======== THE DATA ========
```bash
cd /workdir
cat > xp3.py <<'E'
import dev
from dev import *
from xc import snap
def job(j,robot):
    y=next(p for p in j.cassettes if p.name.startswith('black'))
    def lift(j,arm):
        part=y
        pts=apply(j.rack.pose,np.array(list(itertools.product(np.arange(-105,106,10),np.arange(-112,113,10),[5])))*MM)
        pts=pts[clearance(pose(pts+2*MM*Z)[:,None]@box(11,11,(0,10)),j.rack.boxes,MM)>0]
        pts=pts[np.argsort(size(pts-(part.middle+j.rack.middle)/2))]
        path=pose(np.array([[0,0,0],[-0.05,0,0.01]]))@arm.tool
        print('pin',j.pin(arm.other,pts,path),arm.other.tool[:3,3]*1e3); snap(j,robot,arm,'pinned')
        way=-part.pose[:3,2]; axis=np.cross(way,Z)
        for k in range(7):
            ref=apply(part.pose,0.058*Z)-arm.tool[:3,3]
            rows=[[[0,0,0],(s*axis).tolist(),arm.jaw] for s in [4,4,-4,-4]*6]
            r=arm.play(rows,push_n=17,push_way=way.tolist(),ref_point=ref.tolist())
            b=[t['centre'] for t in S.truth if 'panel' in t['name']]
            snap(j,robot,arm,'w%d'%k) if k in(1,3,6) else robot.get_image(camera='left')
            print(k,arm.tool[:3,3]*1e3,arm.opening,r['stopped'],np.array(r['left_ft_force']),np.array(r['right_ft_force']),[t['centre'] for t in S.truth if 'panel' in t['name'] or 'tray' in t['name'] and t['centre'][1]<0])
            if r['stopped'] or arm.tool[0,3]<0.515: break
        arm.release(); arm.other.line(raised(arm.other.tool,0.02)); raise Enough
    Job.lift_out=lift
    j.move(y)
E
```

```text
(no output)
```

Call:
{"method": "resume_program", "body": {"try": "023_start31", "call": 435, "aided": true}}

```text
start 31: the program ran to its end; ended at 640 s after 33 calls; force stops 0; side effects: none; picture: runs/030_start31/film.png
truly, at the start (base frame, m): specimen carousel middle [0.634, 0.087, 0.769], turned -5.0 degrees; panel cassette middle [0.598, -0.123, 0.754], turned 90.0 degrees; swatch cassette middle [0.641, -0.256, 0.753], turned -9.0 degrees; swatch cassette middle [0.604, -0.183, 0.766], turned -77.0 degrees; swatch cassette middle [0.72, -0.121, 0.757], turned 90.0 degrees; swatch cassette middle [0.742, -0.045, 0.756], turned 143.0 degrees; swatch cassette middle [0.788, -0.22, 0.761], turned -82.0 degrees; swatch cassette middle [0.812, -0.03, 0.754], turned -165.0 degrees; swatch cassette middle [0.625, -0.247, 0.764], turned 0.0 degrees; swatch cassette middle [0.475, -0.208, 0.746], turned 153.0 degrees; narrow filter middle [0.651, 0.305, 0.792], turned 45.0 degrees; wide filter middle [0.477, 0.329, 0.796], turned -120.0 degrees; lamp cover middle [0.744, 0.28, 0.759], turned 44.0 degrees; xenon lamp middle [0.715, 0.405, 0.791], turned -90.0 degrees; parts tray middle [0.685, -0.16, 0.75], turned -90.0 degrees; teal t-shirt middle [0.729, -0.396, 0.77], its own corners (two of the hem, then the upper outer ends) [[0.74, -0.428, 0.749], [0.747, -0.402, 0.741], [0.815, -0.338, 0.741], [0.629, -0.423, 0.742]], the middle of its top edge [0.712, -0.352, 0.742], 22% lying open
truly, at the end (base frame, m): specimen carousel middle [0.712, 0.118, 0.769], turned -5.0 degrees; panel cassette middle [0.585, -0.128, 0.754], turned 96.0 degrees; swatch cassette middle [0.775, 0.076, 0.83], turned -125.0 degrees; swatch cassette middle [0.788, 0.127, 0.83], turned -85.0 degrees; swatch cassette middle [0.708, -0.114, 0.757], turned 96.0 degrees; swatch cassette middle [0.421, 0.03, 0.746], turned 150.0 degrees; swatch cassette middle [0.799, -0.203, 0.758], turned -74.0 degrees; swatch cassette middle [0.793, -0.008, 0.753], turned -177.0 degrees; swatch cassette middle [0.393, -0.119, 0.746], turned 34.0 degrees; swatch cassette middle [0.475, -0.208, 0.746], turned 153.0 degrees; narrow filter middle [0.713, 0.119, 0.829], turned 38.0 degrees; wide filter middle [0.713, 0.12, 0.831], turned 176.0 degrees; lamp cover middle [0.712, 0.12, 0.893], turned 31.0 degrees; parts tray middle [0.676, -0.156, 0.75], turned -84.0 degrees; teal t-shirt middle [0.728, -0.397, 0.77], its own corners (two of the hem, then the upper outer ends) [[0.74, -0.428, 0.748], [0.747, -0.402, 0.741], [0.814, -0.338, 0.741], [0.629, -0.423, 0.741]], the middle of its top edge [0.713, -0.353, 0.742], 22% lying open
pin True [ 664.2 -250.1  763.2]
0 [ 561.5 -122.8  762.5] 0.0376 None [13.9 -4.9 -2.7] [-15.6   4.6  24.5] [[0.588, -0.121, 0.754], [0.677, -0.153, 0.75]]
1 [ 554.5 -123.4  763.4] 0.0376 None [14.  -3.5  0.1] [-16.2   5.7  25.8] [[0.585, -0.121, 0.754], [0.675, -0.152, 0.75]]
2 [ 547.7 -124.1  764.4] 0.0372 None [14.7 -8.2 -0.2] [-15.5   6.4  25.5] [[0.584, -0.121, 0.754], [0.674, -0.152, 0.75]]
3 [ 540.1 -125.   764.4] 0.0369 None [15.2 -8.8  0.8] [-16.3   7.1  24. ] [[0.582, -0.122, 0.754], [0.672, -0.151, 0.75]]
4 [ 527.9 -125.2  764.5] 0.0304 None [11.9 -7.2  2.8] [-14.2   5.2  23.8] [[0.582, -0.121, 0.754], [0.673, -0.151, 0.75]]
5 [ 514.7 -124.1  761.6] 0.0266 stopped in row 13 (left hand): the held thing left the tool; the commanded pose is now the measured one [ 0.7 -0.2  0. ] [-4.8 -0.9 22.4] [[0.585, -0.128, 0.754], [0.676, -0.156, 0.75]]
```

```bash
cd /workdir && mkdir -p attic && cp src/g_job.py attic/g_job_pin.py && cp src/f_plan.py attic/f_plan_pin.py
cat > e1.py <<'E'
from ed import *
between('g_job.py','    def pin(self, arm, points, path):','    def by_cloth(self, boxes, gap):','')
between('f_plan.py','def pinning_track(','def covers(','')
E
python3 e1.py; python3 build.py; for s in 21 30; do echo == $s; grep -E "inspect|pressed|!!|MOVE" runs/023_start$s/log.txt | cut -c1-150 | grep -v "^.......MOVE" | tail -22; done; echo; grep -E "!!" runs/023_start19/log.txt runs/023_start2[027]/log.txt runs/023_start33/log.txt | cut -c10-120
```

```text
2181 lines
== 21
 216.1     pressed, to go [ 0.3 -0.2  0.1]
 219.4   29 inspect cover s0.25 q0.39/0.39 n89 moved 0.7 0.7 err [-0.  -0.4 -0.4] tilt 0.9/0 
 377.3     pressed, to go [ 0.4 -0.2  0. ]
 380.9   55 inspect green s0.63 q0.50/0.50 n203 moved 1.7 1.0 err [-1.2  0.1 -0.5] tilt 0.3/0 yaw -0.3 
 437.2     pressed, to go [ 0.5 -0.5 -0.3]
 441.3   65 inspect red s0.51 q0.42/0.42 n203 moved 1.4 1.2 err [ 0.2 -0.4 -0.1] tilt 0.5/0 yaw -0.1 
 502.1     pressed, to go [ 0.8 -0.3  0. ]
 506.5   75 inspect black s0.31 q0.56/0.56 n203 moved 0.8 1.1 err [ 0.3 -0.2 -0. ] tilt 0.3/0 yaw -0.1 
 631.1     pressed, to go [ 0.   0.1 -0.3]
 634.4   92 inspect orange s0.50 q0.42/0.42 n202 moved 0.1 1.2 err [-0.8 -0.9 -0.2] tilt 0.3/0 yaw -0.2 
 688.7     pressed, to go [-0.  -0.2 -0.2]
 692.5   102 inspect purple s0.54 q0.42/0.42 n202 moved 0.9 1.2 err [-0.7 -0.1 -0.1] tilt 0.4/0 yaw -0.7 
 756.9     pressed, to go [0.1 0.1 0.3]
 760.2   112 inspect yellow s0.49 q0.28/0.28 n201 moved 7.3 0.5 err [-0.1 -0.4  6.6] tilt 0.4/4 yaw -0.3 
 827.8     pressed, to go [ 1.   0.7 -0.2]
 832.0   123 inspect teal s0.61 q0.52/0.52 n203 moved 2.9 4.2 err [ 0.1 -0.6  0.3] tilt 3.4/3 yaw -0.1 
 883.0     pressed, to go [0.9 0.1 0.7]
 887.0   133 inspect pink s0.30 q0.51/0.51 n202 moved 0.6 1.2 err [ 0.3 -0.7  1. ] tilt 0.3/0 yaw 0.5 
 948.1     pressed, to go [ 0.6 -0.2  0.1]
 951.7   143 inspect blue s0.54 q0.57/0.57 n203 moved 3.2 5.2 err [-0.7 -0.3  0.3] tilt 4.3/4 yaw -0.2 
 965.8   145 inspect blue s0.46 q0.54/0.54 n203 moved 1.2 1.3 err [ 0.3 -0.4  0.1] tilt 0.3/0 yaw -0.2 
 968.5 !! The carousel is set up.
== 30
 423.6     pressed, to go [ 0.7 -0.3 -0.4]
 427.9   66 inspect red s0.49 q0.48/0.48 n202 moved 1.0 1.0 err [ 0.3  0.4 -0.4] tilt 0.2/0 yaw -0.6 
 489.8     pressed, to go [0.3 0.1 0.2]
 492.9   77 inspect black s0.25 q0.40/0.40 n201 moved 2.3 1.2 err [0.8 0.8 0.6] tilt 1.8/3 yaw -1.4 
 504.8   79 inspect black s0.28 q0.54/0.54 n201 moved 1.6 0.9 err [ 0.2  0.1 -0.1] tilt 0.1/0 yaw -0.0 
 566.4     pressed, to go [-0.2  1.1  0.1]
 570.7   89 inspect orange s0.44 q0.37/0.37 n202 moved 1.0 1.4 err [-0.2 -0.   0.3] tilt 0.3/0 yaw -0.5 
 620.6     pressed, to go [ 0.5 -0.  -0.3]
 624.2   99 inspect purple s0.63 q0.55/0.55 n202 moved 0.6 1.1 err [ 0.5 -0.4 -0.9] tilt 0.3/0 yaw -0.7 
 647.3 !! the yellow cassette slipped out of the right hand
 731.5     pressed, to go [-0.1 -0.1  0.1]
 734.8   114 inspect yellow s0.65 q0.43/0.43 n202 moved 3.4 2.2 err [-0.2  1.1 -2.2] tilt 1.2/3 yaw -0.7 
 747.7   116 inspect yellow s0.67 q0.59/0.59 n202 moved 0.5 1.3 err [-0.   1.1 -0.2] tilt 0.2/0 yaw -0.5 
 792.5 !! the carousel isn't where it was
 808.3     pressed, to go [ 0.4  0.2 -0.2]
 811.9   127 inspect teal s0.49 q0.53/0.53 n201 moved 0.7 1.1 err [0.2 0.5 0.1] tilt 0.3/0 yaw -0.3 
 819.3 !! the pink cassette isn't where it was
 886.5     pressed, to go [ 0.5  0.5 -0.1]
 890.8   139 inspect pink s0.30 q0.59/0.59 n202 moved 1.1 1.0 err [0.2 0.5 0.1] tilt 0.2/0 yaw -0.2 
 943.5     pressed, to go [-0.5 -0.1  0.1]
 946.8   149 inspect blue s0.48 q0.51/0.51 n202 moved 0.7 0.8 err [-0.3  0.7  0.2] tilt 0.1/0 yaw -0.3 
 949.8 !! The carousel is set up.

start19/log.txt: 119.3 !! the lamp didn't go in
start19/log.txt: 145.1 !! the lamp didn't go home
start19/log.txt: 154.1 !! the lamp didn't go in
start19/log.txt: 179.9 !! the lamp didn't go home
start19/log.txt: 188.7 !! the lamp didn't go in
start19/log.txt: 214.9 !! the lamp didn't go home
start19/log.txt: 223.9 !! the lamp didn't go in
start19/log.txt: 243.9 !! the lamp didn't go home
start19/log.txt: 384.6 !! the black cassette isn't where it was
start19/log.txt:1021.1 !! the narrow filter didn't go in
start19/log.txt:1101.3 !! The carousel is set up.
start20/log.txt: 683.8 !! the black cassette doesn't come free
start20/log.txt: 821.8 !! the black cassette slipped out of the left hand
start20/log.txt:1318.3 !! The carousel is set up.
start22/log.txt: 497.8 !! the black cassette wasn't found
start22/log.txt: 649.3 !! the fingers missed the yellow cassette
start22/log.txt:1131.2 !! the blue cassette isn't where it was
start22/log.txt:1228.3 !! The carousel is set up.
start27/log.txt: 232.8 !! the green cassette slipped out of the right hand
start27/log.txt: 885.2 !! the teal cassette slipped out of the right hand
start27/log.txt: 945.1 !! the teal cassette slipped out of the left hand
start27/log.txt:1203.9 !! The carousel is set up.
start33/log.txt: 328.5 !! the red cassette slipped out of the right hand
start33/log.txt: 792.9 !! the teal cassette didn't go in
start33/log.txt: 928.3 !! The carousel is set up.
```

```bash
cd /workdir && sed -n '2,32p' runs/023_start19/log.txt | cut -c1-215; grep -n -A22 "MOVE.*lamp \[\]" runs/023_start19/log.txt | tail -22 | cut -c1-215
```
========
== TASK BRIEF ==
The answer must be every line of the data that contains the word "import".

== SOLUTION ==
import dev
from dev import *
from xc import snap
from ed import *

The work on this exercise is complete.